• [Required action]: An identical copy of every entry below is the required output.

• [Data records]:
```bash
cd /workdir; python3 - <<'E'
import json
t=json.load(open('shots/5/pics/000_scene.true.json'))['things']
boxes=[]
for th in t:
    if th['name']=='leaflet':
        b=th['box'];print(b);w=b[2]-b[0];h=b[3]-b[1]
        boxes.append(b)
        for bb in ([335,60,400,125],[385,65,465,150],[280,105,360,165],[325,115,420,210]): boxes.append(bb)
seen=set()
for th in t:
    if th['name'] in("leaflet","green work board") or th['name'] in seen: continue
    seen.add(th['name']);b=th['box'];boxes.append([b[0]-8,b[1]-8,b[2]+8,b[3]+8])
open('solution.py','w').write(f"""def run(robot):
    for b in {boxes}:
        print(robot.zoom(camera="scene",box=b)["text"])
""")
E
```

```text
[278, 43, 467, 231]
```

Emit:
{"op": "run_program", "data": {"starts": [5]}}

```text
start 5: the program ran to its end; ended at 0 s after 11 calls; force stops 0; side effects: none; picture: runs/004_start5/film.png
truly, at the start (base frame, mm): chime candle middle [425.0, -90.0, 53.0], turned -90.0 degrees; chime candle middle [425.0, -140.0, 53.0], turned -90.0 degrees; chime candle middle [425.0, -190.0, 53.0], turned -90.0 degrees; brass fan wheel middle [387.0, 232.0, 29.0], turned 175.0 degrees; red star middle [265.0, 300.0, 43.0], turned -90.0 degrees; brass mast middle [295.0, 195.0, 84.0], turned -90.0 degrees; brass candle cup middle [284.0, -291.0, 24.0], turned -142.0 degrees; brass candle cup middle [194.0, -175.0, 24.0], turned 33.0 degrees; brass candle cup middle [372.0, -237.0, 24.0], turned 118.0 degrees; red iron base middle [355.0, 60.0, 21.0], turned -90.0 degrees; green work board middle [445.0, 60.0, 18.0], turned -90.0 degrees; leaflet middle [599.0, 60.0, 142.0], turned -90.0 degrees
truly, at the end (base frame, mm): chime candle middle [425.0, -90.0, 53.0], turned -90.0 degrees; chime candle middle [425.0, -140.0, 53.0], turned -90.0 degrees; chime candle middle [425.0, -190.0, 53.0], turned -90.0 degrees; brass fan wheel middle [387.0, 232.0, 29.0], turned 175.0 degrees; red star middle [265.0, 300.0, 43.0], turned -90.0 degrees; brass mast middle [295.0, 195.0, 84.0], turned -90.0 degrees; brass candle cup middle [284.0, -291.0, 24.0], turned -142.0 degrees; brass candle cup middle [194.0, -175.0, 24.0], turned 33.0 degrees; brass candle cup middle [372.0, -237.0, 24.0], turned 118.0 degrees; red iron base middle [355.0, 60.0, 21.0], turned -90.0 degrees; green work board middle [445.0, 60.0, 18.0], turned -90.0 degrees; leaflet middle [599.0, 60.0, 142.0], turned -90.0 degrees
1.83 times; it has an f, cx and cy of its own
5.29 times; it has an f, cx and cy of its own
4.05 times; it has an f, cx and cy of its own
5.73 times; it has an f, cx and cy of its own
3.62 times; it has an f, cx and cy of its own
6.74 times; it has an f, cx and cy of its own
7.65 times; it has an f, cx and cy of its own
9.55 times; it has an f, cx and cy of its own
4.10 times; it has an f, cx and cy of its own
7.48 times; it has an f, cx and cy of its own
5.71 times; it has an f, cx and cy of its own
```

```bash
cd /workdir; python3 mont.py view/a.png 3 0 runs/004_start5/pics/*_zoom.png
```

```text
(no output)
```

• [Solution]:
```bash
cd /workdir; python3 - <<'E'
import json
t=json.load(open('shots/5/pics/000_scene.true.json'))['things']
boxes=[]
for th in t:
    if th['name']=='leaflet':
        b=th['box'];print(b);w=b[2]-b[0];h=b[3]-b[1]
        boxes.append(b)
        for bb in ([335,60,400,125],[385,65,465,150],[280,105,360,165],[325,115,420,210]): boxes.append(bb)
seen=set()
for th in t:
    if th['name'] in("leaflet","green work board") or th['name'] in seen: continue
    seen.add(th['name']);b=th['box'];boxes.append([b[0]-8,b[1]-8,b[2]+8,b[3]+8])
open('solution.py','w').write(f"""def run(robot):
    for b in {boxes}:
        print(robot.zoom(camera="scene",box=b)["text"])
""")
E
```

```text
[278, 43, 467, 231]
```

Emit:
{"op": "run_program", "data": {"starts": [5]}}

```text
start 5: the program ran to its end; ended at 0 s after 11 calls; force stops 0; side effects: none; picture: runs/004_start5/film.png
truly, at the start (base frame, mm): chime candle middle [425.0, -90.0, 53.0], turned -90.0 degrees; chime candle middle [425.0, -140.0, 53.0], turned -90.0 degrees; chime candle middle [425.0, -190.0, 53.0], turned -90.0 degrees; brass fan wheel middle [387.0, 232.0, 29.0], turned 175.0 degrees; red star middle [265.0, 300.0, 43.0], turned -90.0 degrees; brass mast middle [295.0, 195.0, 84.0], turned -90.0 degrees; brass candle cup middle [284.0, -291.0, 24.0], turned -142.0 degrees; brass candle cup middle [194.0, -175.0, 24.0], turned 33.0 degrees; brass candle cup middle [372.0, -237.0, 24.0], turned 118.0 degrees; red iron base middle [355.0, 60.0, 21.0], turned -90.0 degrees; green work board middle [445.0, 60.0, 18.0], turned -90.0 degrees; leaflet middle [599.0, 60.0, 142.0], turned -90.0 degrees
truly, at the end (base frame, mm): chime candle middle [425.0, -90.0, 53.0], turned -90.0 degrees; chime candle middle [425.0, -140.0, 53.0], turned -90.0 degrees; chime candle middle [425.0, -190.0, 53.0], turned -90.0 degrees; brass fan wheel middle [387.0, 232.0, 29.0], turned 175.0 degrees; red star middle [265.0, 300.0, 43.0], turned -90.0 degrees; brass mast middle [295.0, 195.0, 84.0], turned -90.0 degrees; brass candle cup middle [284.0, -291.0, 24.0], turned -142.0 degrees; brass candle cup middle [194.0, -175.0, 24.0], turned 33.0 degrees; brass candle cup middle [372.0, -237.0, 24.0], turned 118.0 degrees; red iron base middle [355.0, 60.0, 21.0], turned -90.0 degrees; green work board middle [445.0, 60.0, 18.0], turned -90.0 degrees; leaflet middle [599.0, 60.0, 142.0], turned -90.0 degrees
1.83 times; it has an f, cx and cy of its own
5.29 times; it has an f, cx and cy of its own
4.05 times; it has an f, cx and cy of its own
5.73 times; it has an f, cx and cy of its own
3.62 times; it has an f, cx and cy of its own
6.74 times; it has an f, cx and cy of its own
7.65 times; it has an f, cx and cy of its own
9.55 times; it has an f, cx and cy of its own
4.10 times; it has an f, cx and cy of its own
7.48 times; it has an f, cx and cy of its own
5.71 times; it has an f, cx and cy of its own
```

```bash
cd /workdir; python3 mont.py view/a.png 3 0 runs/004_start5/pics/*_zoom.png
```

```text
(no output)
```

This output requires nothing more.